Elizabeth greeted us at the door and helped Vincent with the suitcases. She was all smiles and profanity.
When we unloaded the last box Vincent surprised me by taking my hand and placing a kiss on my knuckles. His deep chocolate eyes gazed into mine as he spoke with an air of knowing wisdom, “If I ever cheated on my wife I think she’d have cut my balls off. If you don’t want to castrate this guy after what he’s done then he’s not the one for you.” he nodded as though affirming the truth of his words and turned precipitously to the driver’s side door.
Then, like the end of a B-movie, he left us standing on the street watching the limo depart into the sunset.

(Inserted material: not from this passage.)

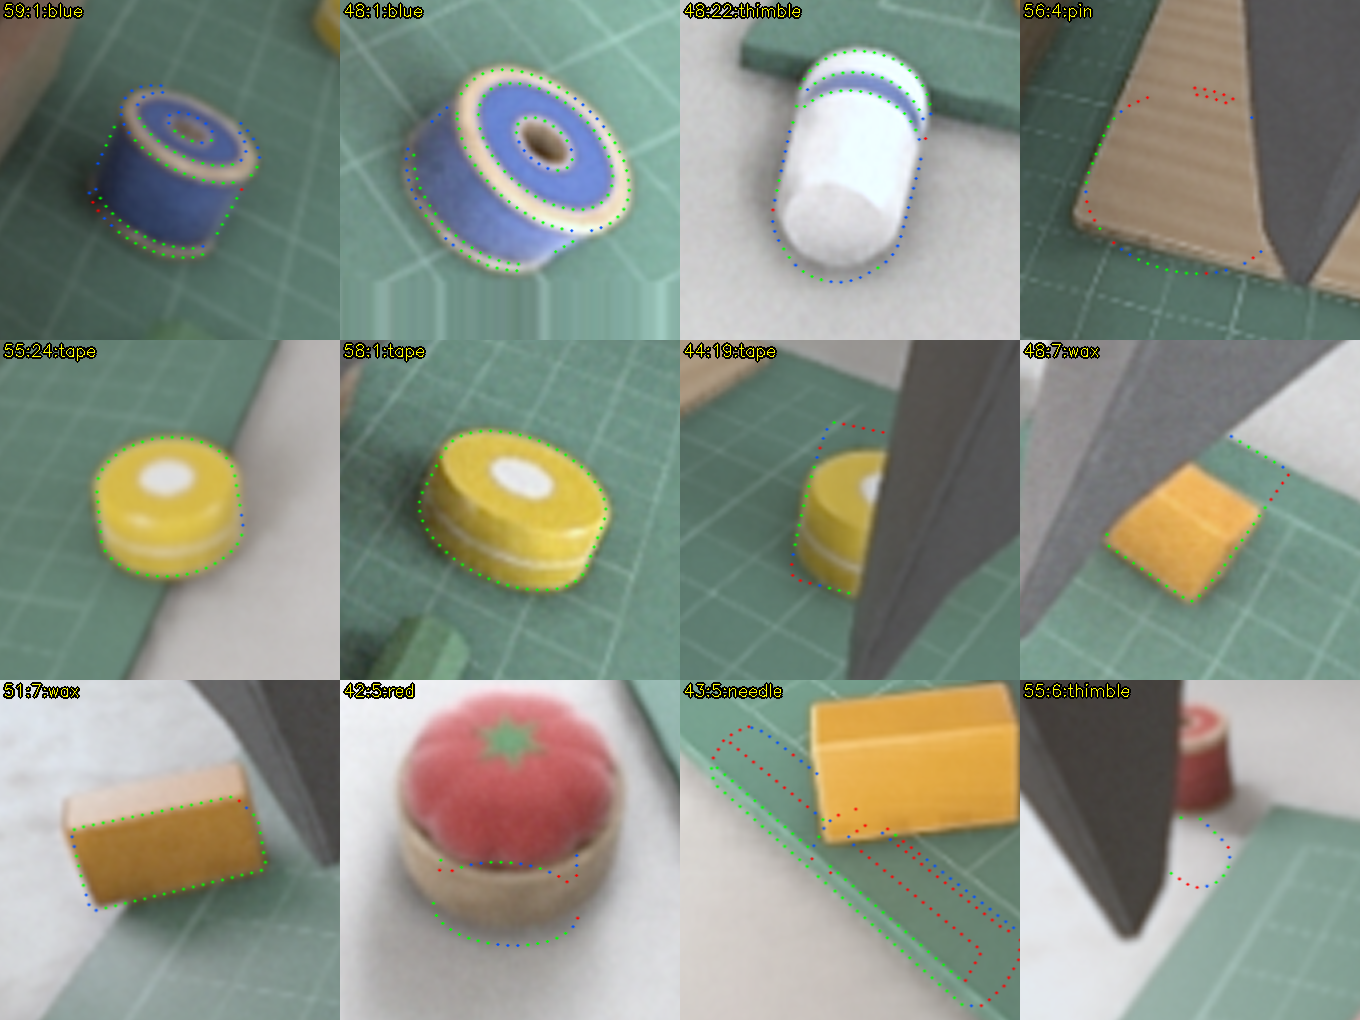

Elizabeth told the story several times that night to our knitting group; it was her turn to host so I helped her procure snacks and red wine. With each retelling Vincent became younger, taller, more muscular, thicker hair; his Queens accent was replaced by a sultry Sicilian brogue, his black coat was removed leaving only a gauzy white shirt open to mid-chest. The very last time she told it he gazed longingly into my eyes and asked me to run away with him. I, of course, replied that he would be of no use to me castrated.
I didn’t mind that Elizabeth was so open with the ladies about my day; I thought of them as our knitting group even though I knew not one stitch about knitting. I felt a great deal closer to each of them than I did to my own sisters: none of the ladies were felons, to my knowledge, and I thoroughly enjoyed their company. I loved how open and supportive and non-judgmental they were. There was just something about women who spent hours and hours knitting a sweater, with mind-blowingly expensive yarn, when they could just buy a sweater for a fraction of the price let alone the time saved, which lent itself to exceptional acceptance and patience of the human condition.